Dian yang Tak Kunjung Padam
- Cover of the 12th printing
- Author: Sutan Takdir Alisjahbana
- Language: Indonesian
- Genre: Novel
- Publisher: Balai Pustaka Dian Rakyat (12th printing)
- Publication date: 1932
- Publication place: Indonesia
- Media type: Print (hardback & paperback)
- Pages: 157
- OCLC: 713197839

= Dian yang Tak Kunjung Padam =

1932 novel by Sutan Takdir Alisjahbana

Dian jang Ta' Koendjoeng Padam (Perfected spelling: Dian yang Tak Kunjung Padam, both of which mean The Undying Torch) is a 1932 novel by Sutan Takdir Alisjahbana. It was published by Balai Pustaka.

==Background==
Dian yang Tak Kunjung Padam was written by Sutan Takdir Alisjahbana, a Minang writer from Natal, North Sumatra born in 1908. He spent three to four months writing it in 1930 while he worked at Balai Pustaka, the state-owned publisher of the Dutch East Indies. It was his second novel, after Tak Putus Dirundung Malang (Misfortune without End).

==Plot==
Yasin, a fatherless youth who lives with his mother, falls in love with Molek on first sight. Although the two are of different socio-economic backgrounds — Yasin is a commoner and Molek is of noble descent — they begin to exchange love letters; eventually, Molek falls in love with Yasin as well. However, they do not tell their parents.

Knowing that he will need to show he is capable of supporting Molek, Yasin works his garden and earns much money. He confides in his mother that he wishes to propose to Molek. Eventually the two go to Molek's father, Raden Mahmud, to ask for her hand in marriage. However, he and his wife Cek Sitti refuse the proposal, due to class differences.

Although the pair are forbidden from seeing each other, Yasin and Molek continue to exchange letters, even after Molek is married to Arab-Indonesian merchant Sayid Mustafa. Molek attempts to run away, and when this fails she pines for Yasin. While her parents go on the hajj to Mecca, Molek invites Yasin to her home. Posing as a pineapple seller, Yasin sneaks in and the two have a final meeting.
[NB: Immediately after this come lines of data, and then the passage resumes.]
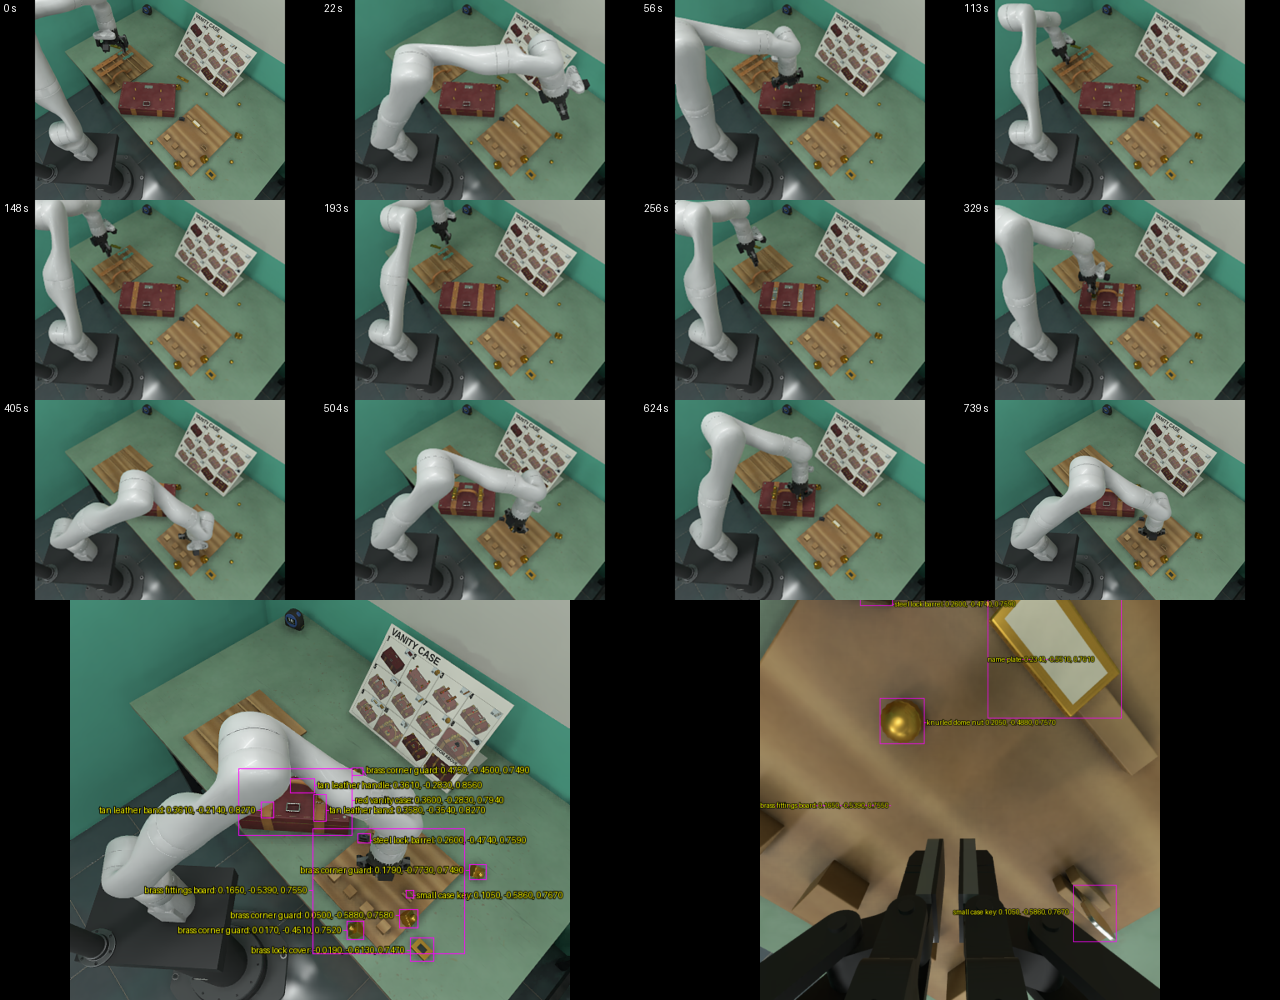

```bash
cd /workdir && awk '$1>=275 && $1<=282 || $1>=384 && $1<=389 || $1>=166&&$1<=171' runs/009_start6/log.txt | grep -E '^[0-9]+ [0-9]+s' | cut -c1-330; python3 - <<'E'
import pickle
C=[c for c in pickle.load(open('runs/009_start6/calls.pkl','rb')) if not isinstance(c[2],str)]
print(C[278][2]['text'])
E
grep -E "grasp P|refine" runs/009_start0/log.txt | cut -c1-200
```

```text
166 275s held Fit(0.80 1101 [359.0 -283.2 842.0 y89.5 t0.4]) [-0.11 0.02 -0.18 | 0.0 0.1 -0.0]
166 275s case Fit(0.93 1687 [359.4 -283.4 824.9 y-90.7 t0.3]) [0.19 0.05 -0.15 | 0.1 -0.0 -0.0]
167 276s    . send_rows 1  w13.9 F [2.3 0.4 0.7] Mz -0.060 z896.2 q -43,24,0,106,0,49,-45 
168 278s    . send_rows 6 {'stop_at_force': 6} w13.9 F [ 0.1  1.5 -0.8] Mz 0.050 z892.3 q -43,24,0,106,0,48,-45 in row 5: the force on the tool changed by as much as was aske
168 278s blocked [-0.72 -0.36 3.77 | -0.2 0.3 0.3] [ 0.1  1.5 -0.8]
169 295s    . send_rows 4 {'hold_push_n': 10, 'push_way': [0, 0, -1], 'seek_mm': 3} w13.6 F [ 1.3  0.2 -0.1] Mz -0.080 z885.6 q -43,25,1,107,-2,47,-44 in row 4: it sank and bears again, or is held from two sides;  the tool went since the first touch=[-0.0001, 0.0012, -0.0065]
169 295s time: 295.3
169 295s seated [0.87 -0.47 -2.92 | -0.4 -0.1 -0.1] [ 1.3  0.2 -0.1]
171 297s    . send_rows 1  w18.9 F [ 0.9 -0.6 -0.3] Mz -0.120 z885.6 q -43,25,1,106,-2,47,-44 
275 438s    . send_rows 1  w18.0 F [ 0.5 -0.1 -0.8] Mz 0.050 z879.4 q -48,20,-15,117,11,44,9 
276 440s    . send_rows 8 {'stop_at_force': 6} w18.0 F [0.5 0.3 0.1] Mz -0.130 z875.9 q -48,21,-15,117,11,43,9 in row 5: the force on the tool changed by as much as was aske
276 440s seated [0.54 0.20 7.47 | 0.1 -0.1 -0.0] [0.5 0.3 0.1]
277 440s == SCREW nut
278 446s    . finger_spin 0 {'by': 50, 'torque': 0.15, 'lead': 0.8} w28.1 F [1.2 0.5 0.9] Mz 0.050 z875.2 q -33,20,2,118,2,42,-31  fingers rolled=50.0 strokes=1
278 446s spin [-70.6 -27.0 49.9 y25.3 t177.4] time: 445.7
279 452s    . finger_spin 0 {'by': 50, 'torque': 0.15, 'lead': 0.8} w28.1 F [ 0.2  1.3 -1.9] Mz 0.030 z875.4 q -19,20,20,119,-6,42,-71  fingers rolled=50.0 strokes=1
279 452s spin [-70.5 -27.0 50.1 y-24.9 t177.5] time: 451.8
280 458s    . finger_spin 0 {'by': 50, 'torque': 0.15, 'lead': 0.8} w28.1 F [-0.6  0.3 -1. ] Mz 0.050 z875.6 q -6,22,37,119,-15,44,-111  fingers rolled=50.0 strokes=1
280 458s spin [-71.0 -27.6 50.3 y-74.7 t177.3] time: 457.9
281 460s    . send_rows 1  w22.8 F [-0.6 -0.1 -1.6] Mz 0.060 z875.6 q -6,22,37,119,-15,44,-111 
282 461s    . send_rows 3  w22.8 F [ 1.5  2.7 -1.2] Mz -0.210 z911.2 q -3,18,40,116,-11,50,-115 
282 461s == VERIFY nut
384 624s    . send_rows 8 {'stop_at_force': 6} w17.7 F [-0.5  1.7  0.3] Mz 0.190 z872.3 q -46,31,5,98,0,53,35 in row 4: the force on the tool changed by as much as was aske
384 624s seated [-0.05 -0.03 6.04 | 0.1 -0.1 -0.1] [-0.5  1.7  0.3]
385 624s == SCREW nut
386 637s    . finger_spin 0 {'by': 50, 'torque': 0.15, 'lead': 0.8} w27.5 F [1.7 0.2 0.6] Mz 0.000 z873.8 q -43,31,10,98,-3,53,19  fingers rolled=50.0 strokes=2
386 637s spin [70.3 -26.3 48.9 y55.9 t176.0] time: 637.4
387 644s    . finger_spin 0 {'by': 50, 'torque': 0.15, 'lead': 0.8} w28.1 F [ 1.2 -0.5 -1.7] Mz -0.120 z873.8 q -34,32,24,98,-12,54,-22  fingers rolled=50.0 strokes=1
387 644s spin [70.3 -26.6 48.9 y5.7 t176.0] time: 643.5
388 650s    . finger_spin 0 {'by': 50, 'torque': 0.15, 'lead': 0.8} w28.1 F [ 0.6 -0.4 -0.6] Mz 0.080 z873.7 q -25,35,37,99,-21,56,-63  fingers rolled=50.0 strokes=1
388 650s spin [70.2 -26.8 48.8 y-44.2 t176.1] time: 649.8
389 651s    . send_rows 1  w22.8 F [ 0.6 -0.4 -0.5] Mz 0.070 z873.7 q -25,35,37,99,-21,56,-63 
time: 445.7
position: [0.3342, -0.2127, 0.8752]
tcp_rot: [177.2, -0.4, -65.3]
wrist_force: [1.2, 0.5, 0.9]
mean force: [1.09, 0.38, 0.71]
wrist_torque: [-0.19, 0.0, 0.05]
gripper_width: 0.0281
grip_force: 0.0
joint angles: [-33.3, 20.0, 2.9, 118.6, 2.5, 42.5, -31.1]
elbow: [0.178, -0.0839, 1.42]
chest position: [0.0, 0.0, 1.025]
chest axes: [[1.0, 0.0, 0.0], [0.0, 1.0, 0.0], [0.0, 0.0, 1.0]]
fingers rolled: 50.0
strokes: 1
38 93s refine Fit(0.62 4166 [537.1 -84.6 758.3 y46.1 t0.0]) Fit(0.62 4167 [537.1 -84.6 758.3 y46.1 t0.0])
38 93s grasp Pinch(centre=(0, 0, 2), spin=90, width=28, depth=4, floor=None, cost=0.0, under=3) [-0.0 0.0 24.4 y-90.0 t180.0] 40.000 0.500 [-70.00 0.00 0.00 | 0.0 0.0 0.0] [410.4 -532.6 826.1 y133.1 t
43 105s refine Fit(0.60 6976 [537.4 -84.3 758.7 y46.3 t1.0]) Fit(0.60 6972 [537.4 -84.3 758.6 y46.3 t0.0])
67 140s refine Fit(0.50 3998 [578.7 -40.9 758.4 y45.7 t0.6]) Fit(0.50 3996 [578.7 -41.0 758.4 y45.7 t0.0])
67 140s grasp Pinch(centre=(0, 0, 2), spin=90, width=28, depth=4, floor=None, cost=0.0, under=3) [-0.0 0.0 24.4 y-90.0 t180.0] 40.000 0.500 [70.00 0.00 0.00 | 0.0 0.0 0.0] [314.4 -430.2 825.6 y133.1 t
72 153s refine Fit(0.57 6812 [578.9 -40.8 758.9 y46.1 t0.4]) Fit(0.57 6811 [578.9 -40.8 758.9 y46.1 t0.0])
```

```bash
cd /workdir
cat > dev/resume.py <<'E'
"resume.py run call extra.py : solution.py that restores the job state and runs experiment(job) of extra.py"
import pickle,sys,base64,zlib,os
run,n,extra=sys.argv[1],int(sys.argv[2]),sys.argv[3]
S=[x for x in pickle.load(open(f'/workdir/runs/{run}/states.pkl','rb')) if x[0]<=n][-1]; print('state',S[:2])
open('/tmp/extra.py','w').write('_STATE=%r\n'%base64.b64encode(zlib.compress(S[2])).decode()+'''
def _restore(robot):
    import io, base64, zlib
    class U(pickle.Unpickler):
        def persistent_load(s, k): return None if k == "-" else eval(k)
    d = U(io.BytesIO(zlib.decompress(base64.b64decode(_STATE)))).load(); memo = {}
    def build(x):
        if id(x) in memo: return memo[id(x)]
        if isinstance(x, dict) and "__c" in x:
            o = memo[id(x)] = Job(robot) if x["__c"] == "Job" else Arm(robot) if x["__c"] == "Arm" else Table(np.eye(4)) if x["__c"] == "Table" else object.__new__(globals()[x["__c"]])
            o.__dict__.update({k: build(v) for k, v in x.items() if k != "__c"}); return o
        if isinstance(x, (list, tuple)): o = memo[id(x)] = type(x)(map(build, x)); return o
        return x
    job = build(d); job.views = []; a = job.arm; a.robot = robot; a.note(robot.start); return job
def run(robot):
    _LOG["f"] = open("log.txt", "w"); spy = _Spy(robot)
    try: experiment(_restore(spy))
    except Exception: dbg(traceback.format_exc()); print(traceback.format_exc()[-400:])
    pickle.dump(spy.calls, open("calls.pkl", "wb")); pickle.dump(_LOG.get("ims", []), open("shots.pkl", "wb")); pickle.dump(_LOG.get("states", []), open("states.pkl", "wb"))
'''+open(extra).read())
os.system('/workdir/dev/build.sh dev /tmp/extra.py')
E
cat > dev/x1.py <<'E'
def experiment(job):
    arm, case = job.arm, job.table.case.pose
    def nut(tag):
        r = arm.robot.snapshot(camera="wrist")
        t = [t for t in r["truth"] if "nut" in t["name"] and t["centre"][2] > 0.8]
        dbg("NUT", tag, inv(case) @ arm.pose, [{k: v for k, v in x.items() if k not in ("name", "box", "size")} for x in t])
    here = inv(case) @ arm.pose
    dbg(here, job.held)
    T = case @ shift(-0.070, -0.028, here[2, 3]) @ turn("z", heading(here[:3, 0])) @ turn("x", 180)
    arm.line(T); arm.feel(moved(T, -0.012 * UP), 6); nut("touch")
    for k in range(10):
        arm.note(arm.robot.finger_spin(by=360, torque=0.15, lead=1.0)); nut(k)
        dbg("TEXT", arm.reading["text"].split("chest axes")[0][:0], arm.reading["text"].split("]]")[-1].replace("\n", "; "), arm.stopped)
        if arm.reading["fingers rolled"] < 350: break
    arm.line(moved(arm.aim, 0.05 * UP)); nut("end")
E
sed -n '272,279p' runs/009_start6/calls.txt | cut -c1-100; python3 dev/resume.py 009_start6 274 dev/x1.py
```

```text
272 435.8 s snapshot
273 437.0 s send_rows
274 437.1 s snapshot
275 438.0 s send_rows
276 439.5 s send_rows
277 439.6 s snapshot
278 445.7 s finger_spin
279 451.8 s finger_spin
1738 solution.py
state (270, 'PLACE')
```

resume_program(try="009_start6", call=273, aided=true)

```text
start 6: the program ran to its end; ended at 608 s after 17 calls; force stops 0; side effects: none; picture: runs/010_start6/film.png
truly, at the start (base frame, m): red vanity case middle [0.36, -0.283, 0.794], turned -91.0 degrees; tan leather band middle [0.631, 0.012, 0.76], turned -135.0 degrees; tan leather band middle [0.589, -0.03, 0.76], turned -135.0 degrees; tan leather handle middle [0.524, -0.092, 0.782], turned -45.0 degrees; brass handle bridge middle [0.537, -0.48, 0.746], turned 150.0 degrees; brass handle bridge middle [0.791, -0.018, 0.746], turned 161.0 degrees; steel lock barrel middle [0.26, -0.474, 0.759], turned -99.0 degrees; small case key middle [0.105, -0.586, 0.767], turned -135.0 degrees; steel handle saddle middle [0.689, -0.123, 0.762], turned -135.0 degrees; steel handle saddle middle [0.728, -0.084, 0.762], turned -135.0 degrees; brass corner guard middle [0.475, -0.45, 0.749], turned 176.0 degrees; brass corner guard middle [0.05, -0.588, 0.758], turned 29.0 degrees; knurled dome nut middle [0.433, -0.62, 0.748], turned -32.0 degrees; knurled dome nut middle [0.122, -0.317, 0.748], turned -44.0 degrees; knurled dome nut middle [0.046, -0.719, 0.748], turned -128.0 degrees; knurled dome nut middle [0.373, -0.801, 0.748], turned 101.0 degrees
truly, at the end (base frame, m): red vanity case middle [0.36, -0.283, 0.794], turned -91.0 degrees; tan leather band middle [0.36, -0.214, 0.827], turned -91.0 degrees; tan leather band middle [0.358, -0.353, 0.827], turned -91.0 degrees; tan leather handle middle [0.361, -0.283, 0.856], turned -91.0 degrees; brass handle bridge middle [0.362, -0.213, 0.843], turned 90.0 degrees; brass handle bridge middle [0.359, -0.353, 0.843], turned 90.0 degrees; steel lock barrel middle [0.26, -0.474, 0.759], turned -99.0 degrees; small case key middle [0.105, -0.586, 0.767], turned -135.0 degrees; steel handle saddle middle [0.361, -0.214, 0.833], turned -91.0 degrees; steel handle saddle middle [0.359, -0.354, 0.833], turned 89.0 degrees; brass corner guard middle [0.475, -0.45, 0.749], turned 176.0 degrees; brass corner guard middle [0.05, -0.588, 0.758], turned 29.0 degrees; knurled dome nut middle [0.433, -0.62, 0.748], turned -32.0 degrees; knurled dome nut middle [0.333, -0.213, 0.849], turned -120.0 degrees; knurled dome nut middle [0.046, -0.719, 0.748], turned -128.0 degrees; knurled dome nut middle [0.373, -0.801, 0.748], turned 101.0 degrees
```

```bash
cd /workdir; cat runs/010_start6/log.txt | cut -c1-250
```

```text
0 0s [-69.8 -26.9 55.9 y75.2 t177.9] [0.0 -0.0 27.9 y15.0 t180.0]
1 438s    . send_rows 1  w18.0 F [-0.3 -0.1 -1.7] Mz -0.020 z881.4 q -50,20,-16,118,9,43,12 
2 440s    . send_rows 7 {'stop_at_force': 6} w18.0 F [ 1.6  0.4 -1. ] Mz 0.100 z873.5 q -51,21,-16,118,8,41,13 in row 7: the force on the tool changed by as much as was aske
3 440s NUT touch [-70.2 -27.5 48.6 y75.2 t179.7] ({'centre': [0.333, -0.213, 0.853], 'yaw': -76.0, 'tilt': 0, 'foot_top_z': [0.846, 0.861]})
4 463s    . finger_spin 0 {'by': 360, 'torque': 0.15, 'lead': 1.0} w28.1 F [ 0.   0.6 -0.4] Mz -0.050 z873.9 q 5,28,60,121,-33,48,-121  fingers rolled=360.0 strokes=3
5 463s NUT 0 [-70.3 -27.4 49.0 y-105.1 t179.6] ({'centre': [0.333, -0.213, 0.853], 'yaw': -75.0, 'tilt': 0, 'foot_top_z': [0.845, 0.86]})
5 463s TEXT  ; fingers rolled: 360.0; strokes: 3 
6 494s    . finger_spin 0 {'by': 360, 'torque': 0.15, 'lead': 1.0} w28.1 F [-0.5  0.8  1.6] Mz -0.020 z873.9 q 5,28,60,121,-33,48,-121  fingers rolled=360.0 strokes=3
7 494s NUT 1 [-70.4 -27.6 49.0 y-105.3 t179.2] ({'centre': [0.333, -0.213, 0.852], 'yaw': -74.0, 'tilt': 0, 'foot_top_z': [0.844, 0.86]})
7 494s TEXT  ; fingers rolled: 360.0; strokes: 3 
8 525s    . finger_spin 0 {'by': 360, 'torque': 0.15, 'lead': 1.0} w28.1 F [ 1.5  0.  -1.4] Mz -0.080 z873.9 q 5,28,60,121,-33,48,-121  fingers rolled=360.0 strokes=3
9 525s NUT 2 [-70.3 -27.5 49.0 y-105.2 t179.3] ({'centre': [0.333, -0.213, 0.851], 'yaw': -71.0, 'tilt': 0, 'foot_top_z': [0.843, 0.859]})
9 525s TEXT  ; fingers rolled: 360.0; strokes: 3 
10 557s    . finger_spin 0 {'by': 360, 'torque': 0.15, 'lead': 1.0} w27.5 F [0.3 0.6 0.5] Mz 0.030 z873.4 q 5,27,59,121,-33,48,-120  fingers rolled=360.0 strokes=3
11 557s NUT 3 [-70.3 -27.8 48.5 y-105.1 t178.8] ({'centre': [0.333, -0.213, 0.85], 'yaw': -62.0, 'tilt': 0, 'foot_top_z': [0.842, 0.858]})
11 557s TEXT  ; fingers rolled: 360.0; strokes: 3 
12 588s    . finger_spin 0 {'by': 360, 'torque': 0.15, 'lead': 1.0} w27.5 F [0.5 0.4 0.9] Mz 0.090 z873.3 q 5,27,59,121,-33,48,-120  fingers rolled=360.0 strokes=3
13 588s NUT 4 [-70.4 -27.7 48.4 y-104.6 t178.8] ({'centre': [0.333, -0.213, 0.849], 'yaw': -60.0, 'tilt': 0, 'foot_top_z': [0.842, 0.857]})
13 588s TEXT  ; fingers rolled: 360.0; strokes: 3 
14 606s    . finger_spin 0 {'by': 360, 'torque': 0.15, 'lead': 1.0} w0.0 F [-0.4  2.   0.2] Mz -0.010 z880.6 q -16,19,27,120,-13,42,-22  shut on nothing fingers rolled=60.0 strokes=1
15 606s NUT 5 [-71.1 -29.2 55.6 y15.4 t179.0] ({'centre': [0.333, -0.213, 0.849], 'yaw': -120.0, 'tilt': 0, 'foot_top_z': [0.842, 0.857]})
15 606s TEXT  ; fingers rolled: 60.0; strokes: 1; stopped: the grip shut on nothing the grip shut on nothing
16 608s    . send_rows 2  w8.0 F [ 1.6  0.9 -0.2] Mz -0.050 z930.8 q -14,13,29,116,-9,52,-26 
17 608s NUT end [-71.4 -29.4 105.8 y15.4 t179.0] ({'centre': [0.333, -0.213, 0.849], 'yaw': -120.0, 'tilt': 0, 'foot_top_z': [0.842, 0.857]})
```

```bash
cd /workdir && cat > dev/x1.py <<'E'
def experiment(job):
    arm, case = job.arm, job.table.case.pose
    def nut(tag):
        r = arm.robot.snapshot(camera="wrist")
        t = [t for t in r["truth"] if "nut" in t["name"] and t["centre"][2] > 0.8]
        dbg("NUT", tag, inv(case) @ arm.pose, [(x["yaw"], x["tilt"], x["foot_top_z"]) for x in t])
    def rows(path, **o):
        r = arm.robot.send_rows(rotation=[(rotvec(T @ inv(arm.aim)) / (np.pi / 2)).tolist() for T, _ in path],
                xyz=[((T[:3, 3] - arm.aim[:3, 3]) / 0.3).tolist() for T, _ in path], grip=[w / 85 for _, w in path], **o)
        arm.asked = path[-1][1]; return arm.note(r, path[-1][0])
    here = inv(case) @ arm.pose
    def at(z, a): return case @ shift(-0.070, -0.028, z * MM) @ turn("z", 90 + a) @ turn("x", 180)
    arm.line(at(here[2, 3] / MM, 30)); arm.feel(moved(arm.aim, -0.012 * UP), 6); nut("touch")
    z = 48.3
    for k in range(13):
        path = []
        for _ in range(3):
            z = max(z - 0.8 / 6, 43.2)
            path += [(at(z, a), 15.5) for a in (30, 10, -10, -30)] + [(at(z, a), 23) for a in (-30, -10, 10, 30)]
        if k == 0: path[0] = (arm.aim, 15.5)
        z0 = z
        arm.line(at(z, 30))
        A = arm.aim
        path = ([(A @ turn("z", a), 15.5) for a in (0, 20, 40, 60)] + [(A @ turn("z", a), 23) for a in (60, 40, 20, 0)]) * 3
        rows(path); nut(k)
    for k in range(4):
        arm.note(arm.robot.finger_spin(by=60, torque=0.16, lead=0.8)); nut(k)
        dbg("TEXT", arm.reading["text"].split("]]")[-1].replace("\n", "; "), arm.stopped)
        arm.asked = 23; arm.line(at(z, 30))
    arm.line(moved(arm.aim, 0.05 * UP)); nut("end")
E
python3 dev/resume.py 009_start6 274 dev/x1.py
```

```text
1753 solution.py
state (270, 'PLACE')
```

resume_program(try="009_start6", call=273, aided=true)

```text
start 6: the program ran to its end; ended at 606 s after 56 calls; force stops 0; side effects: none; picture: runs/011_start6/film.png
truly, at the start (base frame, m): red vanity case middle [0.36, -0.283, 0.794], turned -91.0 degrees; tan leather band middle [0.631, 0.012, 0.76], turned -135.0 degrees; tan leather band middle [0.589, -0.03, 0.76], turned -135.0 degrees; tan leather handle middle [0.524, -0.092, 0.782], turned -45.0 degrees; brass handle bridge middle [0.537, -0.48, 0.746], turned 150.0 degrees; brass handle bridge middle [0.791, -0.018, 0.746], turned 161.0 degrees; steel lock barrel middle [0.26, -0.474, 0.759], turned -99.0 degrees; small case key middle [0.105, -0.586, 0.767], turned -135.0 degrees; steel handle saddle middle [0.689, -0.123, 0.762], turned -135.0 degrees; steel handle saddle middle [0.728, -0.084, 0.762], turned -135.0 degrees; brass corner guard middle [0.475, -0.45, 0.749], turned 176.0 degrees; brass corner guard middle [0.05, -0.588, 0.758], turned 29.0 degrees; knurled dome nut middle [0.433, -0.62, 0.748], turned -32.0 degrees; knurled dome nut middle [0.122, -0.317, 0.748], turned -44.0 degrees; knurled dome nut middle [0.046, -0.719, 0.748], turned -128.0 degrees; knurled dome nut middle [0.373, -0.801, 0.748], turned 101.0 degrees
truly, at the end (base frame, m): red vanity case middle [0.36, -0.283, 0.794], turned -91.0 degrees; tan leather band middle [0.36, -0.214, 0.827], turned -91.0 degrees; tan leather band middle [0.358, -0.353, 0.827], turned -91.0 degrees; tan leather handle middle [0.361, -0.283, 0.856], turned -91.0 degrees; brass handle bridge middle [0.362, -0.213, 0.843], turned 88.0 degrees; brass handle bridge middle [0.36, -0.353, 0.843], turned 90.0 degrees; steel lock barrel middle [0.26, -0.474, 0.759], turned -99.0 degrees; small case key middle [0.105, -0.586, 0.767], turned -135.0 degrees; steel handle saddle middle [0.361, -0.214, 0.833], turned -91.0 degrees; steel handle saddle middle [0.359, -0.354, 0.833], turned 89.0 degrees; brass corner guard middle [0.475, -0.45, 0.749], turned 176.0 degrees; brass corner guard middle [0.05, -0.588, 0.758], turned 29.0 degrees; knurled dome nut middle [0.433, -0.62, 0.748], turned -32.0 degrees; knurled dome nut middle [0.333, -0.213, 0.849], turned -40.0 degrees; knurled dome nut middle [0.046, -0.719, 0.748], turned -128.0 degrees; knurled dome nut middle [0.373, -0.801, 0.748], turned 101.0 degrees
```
Soon afterwards, Molek dies. Yasin returns to his hometown, then banishes himself to a cabin near Lake Ranau after his mother dies. He never marries, but dreams of the day he will die and see Molek again.

==Style==
Socialist critic of Indonesian literature Bakri Siregar describes Dian yang Tak Kunjung Padam as having a sentimental, lyrical, romantic style, similar to that used by Haji Abdul Malik Karim Amrullah in Tenggelamnya Kapal van der Wijck (The Sinking of the van der Wijck). He notes that the novel uses numerous old Malay forms and idioms. Alisjahbana later wrote that he felt the novel still resounded with teenage sentimentality, although not as much as Tak Putus Dirundung Malang.

==Themes==
Like most Indonesian novels published during the period, Dian yang Tak Kunjung Padam deals with conflict between traditional adults, who base their worldview on adat (Minangkabau tradition), and the youth, who have a Dutch education. Literary critics Maman S. Mahayana, Oyon Sofyan, and Achmad Dian write that Yasin and Molek achieve a spiritual victory, despite losing their physical struggle.

Siregar notes that Dian yang Tak Kunjung Padam continues the then-common practice of killing off main characters towards the end of the novel, one which Alisjahbana had previously used in Tak Putus Dirundung Malang.

==Release and reception==
Dian yang Tak Kunjung Padam was published by Balai Pustaka in 1932. Its twelfth printing was by Dian Rakyat.

Siregar described the novel as having good, lyrical, descriptions of nature, but with weak dialogue. He noted that Alisjahbana's later work, Layar Terkembang (With Sails Unfurled), had much technical improvement. Dutch critic of Indonesian literature A. Teeuw writes that, although the novel has several shortcomings, including several overly melodramatic scenes, it is worth reading and studying. In 1972 Alisjahbana wrote that he considered his later works to be better.